Bioreactor studies on temperature induction of the Q- mutant of bacteriophage lambda in Escherichia coli.

The parasite-host interactions between bacteriophage lambda (denoted as lambda) and Escherichia coli bacteria were studied in different bioreactor systems. Although the replicated lambda-DNA of Q- mutant remains naked for a longer time to reach a high gene expression, the epidemic of lambda-infection and the coevolutionary host-phage relations limit the temperature induction efficiency. The temperature induction is strongly dependent upon the susceptible population density at which lambda-infection is activated. Maximum beta-galactosidase expression occurs at the threshold of the infection system. According to this concept, the lethal level of parasitic lambda to hosts is approx. 5 x 10(6) pfu/ml.
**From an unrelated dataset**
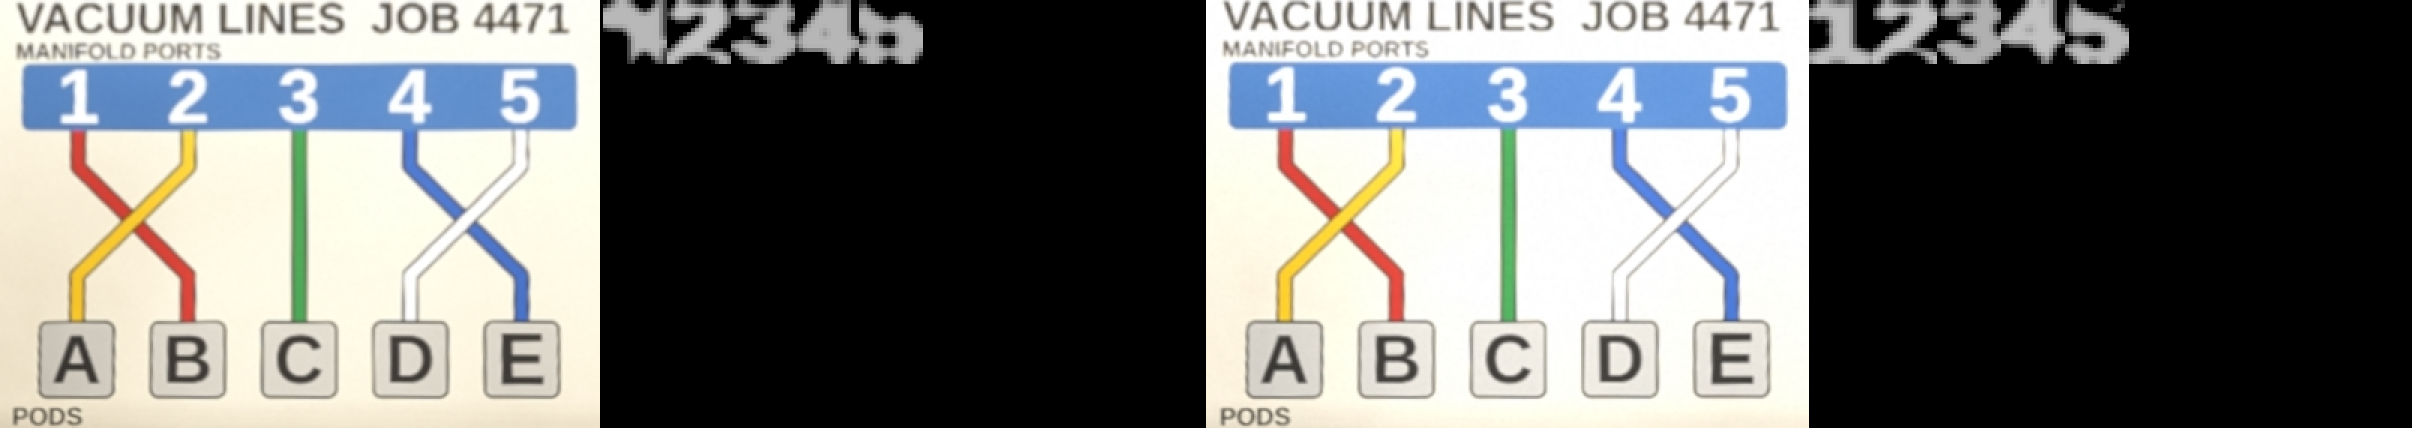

Since a higher phage lambda burden is exerted upon host cells at a low ODsh, the system moves towards virulence reduction for total survival. Prey-predator isocline analysis is used to consider the stability of the outcome of infection. The host growth has a destabilizing effect at lower population densities and a stabilization effect at higher population. Based upon the predictions, a substrate enrichment enhances bacterial growth and reporter protein production. However, the operations still need to follow the trajectory of threshold tie line to guarantee maximal productivity. Since the washout of infected cells reduces induction performance in continuous cultures, a batch mode of operation is better than continuous stirred tank reactor (CSTR) mode to achieve high gene expression. The threshold cell density regulates induction performances and therefore produces the optimal gene expression by maintaining maximal viable cells that provide sufficient resources for lambda expression.